Just wanted to register my interest in being able to use mosh with PythonAnywhere. Once you've gotten used to remote login sessions that survive sleeping/waking your computer and changing networks, going back to plain old ssh is like going back to some terrible past you'd thought you'd left behind*. Any interest in adding mosh support? Thanks for your consideration.

* No lack of dramatic flair here.

Hi J,

I'm pretty sure that PA supports screen, which is similarly useful...

Many thanks, Robert

Ah, I'm not too bright. Mosh is a little different. Looks very cool, mind,

Thanks

Yes, screen/tmux does complement mosh but does not replace it.
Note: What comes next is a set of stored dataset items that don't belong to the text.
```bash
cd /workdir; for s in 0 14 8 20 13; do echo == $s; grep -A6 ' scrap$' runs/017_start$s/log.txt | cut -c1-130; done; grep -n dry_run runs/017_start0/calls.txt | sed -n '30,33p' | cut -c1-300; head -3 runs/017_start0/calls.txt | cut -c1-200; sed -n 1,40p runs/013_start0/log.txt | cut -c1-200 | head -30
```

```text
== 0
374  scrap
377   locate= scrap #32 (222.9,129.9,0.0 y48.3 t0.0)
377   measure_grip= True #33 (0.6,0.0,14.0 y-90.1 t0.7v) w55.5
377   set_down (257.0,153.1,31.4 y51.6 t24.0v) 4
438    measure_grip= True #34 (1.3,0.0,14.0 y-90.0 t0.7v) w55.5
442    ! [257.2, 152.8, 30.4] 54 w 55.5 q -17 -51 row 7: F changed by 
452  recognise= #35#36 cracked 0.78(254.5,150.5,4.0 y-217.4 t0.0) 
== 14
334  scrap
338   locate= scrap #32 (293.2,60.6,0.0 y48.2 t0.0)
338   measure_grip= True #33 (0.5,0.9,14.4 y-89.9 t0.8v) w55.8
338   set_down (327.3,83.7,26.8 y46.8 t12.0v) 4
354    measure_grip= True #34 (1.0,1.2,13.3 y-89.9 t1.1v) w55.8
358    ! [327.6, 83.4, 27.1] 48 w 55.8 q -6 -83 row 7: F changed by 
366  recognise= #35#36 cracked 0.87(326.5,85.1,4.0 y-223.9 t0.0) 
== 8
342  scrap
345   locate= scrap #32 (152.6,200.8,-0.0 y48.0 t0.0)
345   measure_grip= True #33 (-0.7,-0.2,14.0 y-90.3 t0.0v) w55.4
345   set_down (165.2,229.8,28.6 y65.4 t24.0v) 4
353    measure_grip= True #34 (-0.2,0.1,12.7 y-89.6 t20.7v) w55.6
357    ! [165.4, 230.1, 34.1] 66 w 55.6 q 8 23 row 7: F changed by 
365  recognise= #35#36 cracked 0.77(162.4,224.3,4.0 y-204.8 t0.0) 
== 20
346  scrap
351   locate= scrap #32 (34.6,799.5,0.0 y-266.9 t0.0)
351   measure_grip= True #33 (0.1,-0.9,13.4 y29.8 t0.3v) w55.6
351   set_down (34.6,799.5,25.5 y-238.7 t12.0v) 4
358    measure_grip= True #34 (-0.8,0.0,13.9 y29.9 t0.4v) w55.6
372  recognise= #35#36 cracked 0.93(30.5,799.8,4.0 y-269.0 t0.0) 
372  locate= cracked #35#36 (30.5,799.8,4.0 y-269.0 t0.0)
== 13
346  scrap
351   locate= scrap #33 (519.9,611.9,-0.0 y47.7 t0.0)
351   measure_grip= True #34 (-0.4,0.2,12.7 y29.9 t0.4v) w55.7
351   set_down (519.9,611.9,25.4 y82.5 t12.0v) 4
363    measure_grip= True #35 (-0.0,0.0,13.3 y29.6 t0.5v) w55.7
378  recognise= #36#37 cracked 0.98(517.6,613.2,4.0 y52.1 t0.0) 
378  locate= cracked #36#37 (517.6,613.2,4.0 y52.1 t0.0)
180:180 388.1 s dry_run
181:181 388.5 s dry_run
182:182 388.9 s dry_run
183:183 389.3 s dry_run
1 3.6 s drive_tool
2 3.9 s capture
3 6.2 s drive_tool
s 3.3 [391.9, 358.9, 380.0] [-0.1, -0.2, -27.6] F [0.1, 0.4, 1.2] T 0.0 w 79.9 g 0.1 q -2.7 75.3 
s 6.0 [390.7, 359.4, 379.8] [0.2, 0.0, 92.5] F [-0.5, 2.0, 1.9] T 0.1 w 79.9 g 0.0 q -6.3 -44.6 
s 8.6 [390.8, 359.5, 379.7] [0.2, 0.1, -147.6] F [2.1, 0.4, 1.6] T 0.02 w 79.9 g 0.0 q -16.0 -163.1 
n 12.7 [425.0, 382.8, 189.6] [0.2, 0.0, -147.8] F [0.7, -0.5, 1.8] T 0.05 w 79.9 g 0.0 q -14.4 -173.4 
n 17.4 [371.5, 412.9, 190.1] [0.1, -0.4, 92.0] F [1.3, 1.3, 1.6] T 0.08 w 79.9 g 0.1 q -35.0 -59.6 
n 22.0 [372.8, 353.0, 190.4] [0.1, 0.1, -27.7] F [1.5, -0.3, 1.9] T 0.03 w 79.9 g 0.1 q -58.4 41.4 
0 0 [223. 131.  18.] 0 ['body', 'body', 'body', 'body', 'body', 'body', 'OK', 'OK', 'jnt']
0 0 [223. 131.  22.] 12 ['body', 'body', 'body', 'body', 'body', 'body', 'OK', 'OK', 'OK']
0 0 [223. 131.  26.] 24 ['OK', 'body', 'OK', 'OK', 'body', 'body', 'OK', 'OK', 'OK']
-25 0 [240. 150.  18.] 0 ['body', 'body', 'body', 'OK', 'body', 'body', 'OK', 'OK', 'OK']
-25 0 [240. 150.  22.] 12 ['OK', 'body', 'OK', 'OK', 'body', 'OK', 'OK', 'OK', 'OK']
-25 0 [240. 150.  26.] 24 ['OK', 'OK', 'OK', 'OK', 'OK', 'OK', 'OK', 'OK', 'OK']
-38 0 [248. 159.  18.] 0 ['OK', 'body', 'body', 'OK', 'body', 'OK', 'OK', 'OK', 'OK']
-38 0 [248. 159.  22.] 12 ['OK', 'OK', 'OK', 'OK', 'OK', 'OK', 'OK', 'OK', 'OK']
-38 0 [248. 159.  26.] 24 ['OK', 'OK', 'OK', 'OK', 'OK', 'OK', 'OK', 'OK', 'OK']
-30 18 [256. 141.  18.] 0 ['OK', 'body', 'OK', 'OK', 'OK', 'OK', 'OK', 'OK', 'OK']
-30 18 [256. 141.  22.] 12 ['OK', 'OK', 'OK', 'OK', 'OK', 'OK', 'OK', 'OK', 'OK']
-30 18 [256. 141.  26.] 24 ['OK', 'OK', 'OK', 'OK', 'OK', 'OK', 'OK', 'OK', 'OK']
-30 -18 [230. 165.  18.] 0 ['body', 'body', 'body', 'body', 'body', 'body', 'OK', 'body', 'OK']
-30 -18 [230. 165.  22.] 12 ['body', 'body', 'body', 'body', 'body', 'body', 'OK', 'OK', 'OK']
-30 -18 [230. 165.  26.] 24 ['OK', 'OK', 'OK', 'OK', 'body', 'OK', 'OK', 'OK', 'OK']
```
And for what it's worth, I don't have screen installed in my PythonAnywhere environment:

16:45 ~ $ which screen
16:45 ~ $ echo $?
1

I actually just posted about that earlier today.

And I was the person who started the original screen thread!

Oh nice, I hadn't noticed. Solidarity!

(Wait, so when you said you were pretty sure PA supports screen above, were you mistaken, or am I missing it somehow?)

I don't think it has screen (sorry) :-(

However, can I just say thanks for pointing me to mosh. I love the Chrome shell, and it was super easy to install on my VPS.

Devs: please add an upvote for mosh from me!

I've created a ticket and given it 2 upvotes.

Glad to spread the word, Robert, and thanks for creating the ticket, Glenn!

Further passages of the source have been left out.